Designing Accessible Emails: Inclusive by Default

April 23, 2026
BuffSend Team
Calculating…
2 min read

Designing Accessible Emails: Inclusive by Default

Accessible email design improves the experience for everyone. It also expands your addressable audience and reduces friction that hurts conversion. By adopting a few core practices—contrast, structure, text alternatives, and predictable interactions—you’ll make your emails easier to read and act on across devices and abilities.

1) Color and contrast

Use sufficient contrast for text and key UI elements. Avoid relying on color alone to signal meaning—pair with icons or labels. Test your palette against WCAG guidelines and check dark mode variants.

2) Structure and headings

Use a logical heading hierarchy so screen readers can navigate quickly. Keep sections short with descriptive headings. Avoid large blocks of unbroken text; spacing and subheads help comprehension.

3) Alt text and link text

Add alt text to meaningful images. Decorative images can have empty alt attributes to prevent noise. Make link text descriptive (“View the case study”), not generic (“Click here”).

4) Motion and media

Minimize animation and avoid flashing content. If you include GIFs, ensure the first frame communicates the core idea. Provide captions or transcripts when linking to video content.

5) Keyboard and focus

In webmail contexts, ensure logical focus order and visible focus states. Buttons should be large enough for touch and keyboard users, and spacing should prevent accidental taps.

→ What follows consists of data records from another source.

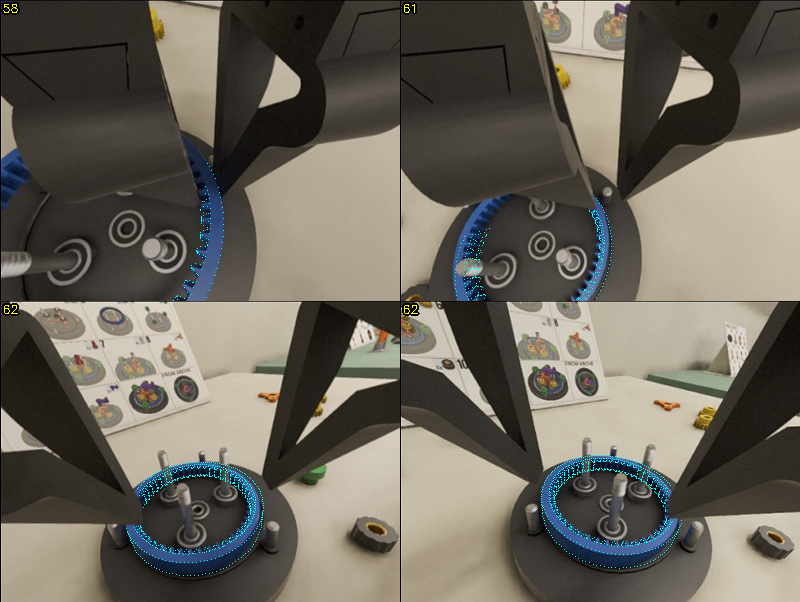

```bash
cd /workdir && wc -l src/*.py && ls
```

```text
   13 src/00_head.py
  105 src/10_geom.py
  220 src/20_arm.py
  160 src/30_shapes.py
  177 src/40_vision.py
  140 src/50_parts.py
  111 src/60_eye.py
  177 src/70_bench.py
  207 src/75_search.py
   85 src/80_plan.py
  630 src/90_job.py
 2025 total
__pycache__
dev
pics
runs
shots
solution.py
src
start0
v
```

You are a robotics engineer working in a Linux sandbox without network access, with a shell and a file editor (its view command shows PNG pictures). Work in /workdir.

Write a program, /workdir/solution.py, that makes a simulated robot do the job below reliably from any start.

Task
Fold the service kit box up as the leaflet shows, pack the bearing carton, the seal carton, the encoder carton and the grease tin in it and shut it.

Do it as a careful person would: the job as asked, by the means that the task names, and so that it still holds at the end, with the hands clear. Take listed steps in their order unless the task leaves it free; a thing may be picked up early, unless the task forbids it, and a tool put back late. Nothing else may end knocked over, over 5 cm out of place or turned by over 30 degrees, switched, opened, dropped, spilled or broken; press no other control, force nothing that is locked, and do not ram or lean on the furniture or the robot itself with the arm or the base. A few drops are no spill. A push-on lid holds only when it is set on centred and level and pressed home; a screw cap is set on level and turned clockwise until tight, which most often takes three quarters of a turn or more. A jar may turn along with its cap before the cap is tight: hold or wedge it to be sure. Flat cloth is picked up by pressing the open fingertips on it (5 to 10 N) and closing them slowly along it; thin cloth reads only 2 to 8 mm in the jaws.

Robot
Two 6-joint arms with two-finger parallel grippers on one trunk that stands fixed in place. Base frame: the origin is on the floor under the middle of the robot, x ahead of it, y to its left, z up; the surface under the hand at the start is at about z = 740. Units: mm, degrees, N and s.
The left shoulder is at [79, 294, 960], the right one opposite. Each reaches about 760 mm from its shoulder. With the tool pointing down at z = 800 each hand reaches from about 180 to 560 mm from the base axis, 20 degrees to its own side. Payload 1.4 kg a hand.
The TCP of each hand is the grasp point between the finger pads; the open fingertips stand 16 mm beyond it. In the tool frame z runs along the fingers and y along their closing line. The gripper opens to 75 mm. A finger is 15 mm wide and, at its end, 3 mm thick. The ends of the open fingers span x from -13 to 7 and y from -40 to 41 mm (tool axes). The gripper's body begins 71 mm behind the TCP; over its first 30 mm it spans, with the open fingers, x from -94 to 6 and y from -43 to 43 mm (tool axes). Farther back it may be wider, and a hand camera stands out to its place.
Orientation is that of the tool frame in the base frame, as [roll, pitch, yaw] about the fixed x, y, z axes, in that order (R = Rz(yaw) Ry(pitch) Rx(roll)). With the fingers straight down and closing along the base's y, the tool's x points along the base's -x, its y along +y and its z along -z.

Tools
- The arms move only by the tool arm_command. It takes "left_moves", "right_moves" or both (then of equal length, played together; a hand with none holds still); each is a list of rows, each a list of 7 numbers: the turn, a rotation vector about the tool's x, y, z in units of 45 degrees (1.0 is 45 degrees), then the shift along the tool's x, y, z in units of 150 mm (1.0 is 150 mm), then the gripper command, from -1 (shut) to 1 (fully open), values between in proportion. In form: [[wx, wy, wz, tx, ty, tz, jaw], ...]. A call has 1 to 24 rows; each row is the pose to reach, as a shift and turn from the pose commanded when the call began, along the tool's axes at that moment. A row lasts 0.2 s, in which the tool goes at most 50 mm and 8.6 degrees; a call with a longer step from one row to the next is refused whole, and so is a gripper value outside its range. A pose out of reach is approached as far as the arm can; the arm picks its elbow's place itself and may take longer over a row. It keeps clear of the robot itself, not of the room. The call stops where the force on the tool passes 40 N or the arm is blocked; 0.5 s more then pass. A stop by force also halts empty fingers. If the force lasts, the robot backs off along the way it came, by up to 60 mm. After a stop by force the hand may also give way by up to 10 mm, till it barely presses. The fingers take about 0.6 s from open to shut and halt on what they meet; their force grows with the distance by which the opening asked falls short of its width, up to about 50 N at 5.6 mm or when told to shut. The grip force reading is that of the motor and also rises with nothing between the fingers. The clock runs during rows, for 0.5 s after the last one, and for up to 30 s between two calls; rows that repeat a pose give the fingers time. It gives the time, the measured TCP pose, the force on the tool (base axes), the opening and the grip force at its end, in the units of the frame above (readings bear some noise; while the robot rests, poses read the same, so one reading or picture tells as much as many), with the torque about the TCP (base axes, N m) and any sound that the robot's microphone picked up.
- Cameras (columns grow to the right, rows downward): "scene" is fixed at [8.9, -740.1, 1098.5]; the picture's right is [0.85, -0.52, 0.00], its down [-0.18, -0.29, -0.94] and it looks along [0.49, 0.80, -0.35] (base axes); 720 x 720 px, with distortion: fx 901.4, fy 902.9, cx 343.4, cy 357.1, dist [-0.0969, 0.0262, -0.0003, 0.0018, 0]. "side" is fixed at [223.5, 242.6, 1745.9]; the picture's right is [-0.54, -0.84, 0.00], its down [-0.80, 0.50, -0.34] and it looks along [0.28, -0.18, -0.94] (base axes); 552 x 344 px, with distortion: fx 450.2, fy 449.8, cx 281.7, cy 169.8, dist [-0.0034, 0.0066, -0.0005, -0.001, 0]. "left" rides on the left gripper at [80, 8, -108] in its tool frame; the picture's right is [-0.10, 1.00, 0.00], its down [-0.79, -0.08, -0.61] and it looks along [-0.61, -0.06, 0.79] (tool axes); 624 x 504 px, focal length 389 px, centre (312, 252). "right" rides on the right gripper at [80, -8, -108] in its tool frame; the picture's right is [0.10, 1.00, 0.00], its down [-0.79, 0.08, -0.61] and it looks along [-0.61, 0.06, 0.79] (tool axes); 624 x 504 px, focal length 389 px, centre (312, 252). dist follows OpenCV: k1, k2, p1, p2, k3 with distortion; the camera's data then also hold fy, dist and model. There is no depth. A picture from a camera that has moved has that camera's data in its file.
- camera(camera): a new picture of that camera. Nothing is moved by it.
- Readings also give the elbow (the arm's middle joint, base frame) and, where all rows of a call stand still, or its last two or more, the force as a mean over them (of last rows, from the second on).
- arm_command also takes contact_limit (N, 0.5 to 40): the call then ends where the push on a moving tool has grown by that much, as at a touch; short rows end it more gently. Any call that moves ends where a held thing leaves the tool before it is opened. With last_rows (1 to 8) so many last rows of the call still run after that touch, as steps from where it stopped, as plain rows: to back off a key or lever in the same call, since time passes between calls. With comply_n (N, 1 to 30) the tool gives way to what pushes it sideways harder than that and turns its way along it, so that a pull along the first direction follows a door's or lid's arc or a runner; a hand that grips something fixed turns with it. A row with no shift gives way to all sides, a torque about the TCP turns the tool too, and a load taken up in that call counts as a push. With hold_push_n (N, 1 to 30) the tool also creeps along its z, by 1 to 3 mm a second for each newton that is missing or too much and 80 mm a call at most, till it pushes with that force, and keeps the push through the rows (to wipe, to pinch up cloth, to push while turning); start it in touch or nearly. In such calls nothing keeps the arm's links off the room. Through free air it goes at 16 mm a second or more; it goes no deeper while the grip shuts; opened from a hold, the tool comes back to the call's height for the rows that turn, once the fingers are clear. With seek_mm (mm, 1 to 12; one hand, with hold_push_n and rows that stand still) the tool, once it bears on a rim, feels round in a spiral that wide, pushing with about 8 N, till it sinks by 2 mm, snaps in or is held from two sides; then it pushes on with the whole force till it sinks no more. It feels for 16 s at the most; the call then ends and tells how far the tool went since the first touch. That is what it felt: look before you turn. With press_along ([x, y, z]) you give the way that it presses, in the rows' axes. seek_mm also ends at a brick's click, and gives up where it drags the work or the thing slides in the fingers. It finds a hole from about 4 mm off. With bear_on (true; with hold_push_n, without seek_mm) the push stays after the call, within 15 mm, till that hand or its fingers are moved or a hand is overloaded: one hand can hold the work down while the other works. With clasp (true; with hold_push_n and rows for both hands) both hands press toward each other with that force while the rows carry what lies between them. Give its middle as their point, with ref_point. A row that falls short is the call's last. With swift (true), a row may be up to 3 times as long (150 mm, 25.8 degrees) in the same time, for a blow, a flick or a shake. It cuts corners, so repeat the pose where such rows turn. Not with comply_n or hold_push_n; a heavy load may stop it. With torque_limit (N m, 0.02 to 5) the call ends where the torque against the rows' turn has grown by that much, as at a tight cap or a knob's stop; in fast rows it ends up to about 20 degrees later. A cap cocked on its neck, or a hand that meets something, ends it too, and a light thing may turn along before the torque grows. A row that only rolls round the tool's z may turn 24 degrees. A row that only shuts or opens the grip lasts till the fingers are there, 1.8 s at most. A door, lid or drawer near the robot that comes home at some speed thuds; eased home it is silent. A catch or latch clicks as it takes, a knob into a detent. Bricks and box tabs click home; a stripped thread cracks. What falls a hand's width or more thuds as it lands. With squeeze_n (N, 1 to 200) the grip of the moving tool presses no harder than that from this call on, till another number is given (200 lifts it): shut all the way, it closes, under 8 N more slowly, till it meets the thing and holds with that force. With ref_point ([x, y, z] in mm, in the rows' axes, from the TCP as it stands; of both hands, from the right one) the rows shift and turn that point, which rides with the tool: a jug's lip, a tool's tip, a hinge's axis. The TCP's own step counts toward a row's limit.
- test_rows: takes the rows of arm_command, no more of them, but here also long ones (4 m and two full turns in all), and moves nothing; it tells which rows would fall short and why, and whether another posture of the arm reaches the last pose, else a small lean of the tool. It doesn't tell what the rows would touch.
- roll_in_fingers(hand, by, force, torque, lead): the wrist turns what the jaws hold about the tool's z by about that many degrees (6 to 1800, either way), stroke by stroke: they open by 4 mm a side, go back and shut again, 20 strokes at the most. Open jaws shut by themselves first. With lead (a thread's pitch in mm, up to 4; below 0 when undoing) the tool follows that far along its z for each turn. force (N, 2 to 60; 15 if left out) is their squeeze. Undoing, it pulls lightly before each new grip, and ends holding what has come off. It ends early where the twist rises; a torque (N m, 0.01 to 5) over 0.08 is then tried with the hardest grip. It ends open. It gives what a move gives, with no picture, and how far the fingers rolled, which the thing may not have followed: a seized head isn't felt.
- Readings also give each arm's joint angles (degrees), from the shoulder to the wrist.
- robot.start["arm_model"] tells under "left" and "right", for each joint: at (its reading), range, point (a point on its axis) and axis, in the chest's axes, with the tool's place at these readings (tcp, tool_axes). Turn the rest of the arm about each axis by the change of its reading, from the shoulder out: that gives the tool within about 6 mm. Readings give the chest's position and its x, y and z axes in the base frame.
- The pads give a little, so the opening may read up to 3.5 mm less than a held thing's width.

6) Language and readability

Use plain language and short sentences. Explain acronyms and jargon on first use. Accessible language reduces cognitive load and benefits all readers.

Checklist

  • Contrast checked (light and dark mode)
  • Logical headings and short sections
  • Alt text for meaningful images
  • Descriptive link text
  • Minimal motion; safe GIFs
  • Large tap targets and clear focus
  • Plain, concise language

Key takeaway

Designing for accessibility is designing for everyone. Build these practices into your templates and checklists, and your emails will be easier to read, navigate, and act on.

Quick wins

  • Increase paragraph spacing and line height.
  • Replace vague link text with action labels.
  • Add alt text to recurring images in your templates.
  • Run a dark mode pass on headers/footers.